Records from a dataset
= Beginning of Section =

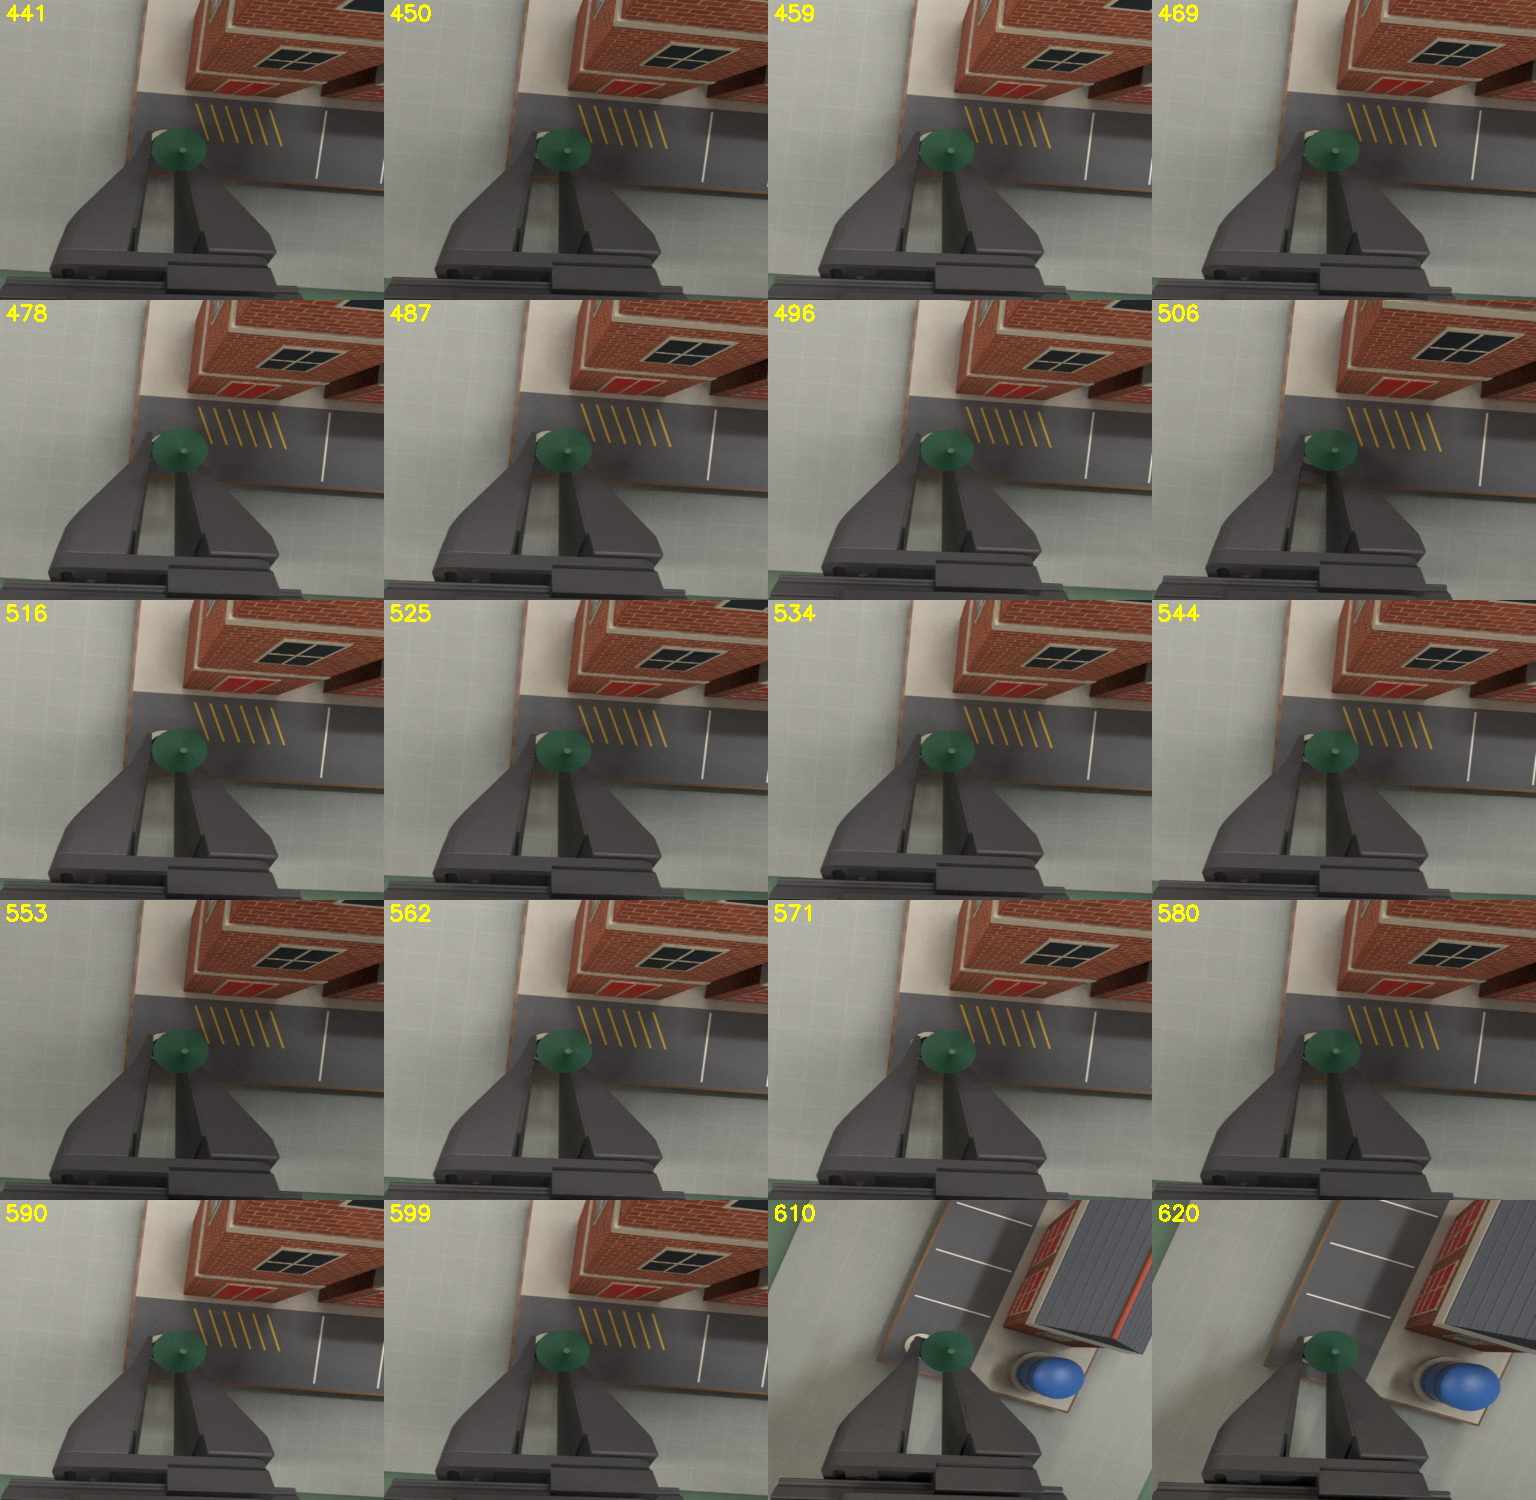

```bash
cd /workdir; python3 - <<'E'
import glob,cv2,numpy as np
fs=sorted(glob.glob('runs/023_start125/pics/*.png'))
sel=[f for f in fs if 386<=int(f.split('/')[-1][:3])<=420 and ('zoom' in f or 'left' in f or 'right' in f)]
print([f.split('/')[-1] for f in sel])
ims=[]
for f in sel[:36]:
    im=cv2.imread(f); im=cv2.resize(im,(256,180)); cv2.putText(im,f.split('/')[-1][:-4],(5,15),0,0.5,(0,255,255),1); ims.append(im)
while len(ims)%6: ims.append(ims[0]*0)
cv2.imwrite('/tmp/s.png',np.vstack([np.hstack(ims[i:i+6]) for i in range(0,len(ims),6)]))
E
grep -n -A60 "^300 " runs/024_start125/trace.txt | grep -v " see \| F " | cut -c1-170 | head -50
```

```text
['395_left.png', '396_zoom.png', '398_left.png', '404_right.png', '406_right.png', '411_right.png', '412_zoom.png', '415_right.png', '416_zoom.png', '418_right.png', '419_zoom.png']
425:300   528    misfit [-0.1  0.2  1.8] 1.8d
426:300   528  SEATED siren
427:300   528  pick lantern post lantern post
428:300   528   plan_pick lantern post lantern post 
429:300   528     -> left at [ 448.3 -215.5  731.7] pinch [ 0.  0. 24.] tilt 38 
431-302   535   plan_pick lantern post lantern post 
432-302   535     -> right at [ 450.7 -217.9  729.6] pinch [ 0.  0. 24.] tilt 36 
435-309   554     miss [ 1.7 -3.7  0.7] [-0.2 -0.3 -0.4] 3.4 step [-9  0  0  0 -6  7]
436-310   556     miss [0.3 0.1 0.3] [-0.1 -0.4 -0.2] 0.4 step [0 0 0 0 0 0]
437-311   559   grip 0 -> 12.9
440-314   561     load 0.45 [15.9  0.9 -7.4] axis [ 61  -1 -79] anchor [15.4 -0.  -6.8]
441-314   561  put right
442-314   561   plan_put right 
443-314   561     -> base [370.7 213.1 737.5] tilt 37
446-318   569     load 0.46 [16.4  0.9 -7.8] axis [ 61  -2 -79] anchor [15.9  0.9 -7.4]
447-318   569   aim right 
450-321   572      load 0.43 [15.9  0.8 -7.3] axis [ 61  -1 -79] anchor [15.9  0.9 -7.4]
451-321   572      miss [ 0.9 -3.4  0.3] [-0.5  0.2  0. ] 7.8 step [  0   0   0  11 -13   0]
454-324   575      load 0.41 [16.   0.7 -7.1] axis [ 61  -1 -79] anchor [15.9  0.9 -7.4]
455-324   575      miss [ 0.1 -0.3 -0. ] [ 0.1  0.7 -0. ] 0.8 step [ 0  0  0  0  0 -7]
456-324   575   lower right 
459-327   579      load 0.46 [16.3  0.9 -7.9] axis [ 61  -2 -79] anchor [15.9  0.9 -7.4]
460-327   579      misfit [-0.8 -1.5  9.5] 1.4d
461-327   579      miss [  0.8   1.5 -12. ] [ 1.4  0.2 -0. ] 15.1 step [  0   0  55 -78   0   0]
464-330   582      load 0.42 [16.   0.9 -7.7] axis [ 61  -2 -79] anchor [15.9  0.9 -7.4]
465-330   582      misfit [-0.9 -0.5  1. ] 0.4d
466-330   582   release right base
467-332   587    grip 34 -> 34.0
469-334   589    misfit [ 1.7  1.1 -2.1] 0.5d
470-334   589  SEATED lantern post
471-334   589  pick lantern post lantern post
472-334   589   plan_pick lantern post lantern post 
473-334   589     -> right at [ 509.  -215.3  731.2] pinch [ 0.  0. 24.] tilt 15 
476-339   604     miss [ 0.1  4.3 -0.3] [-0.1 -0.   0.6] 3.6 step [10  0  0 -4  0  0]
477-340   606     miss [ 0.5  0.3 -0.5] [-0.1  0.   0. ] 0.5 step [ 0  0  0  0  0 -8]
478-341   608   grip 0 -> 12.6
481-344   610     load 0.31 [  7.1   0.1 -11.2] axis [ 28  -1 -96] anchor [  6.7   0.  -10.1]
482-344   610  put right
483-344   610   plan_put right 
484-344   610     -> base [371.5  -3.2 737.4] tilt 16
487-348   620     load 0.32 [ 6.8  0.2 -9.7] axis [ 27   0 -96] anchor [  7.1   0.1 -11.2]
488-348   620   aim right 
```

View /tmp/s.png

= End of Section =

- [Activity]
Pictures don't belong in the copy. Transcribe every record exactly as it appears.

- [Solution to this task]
```bash
cd /workdir; python3 - <<'E'
import glob,cv2,numpy as np
fs=sorted(glob.glob('runs/023_start125/pics/*.png'))
sel=[f for f in fs if 386<=int(f.split('/')[-1][:3])<=420 and ('zoom' in f or 'left' in f or 'right' in f)]
print([f.split('/')[-1] for f in sel])
ims=[]
for f in sel[:36]:
    im=cv2.imread(f); im=cv2.resize(im,(256,180)); cv2.putText(im,f.split('/')[-1][:-4],(5,15),0,0.5,(0,255,255),1); ims.append(im)
while len(ims)%6: ims.append(ims[0]*0)
cv2.imwrite('/tmp/s.png',np.vstack([np.hstack(ims[i:i+6]) for i in range(0,len(ims),6)]))
E
grep -n -A60 "^300 " runs/024_start125/trace.txt | grep -v " see \| F " | cut -c1-170 | head -50
```

```text
['395_left.png', '396_zoom.png', '398_left.png', '404_right.png', '406_right.png', '411_right.png', '412_zoom.png', '415_right.png', '416_zoom.png', '418_right.png', '419_zoom.png']
425:300   528    misfit [-0.1  0.2  1.8] 1.8d
426:300   528  SEATED siren
427:300   528  pick lantern post lantern post
428:300   528   plan_pick lantern post lantern post 
429:300   528     -> left at [ 448.3 -215.5  731.7] pinch [ 0.  0. 24.] tilt 38 
431-302   535   plan_pick lantern post lantern post 
432-302   535     -> right at [ 450.7 -217.9  729.6] pinch [ 0.  0. 24.] tilt 36 
435-309   554     miss [ 1.7 -3.7  0.7] [-0.2 -0.3 -0.4] 3.4 step [-9  0  0  0 -6  7]
436-310   556     miss [0.3 0.1 0.3] [-0.1 -0.4 -0.2] 0.4 step [0 0 0 0 0 0]
437-311   559   grip 0 -> 12.9
440-314   561     load 0.45 [15.9  0.9 -7.4] axis [ 61  -1 -79] anchor [15.4 -0.  -6.8]
441-314   561  put right
442-314   561   plan_put right 
443-314   561     -> base [370.7 213.1 737.5] tilt 37
446-318   569     load 0.46 [16.4  0.9 -7.8] axis [ 61  -2 -79] anchor [15.9  0.9 -7.4]
447-318   569   aim right 
450-321   572      load 0.43 [15.9  0.8 -7.3] axis [ 61  -1 -79] anchor [15.9  0.9 -7.4]
451-321   572      miss [ 0.9 -3.4  0.3] [-0.5  0.2  0. ] 7.8 step [  0   0   0  11 -13   0]
454-324   575      load 0.41 [16.   0.7 -7.1] axis [ 61  -1 -79] anchor [15.9  0.9 -7.4]
455-324   575      miss [ 0.1 -0.3 -0. ] [ 0.1  0.7 -0. ] 0.8 step [ 0  0  0  0  0 -7]
456-324   575   lower right 
459-327   579      load 0.46 [16.3  0.9 -7.9] axis [ 61  -2 -79] anchor [15.9  0.9 -7.4]
460-327   579      misfit [-0.8 -1.5  9.5] 1.4d
461-327   579      miss [  0.8   1.5 -12. ] [ 1.4  0.2 -0. ] 15.1 step [  0   0  55 -78   0   0]
464-330   582      load 0.42 [16.   0.9 -7.7] axis [ 61  -2 -79] anchor [15.9  0.9 -7.4]
465-330   582      misfit [-0.9 -0.5  1. ] 0.4d
466-330   582   release right base
467-332   587    grip 34 -> 34.0
469-334   589    misfit [ 1.7  1.1 -2.1] 0.5d
470-334   589  SEATED lantern post
471-334   589  pick lantern post lantern post
472-334   589   plan_pick lantern post lantern post 
473-334   589     -> right at [ 509.  -215.3  731.2] pinch [ 0.  0. 24.] tilt 15 
476-339   604     miss [ 0.1  4.3 -0.3] [-0.1 -0.   0.6] 3.6 step [10  0  0 -4  0  0]
477-340   606     miss [ 0.5  0.3 -0.5] [-0.1  0.   0. ] 0.5 step [ 0  0  0  0  0 -8]
478-341   608   grip 0 -> 12.6
481-344   610     load 0.31 [  7.1   0.1 -11.2] axis [ 28  -1 -96] anchor [  6.7   0.  -10.1]
482-344   610  put right
483-344   610   plan_put right 
484-344   610     -> base [371.5  -3.2 737.4] tilt 16
487-348   620     load 0.32 [ 6.8  0.2 -9.7] axis [ 27   0 -96] anchor [  7.1   0.1 -11.2]
488-348   620   aim right 
```

View /tmp/s.png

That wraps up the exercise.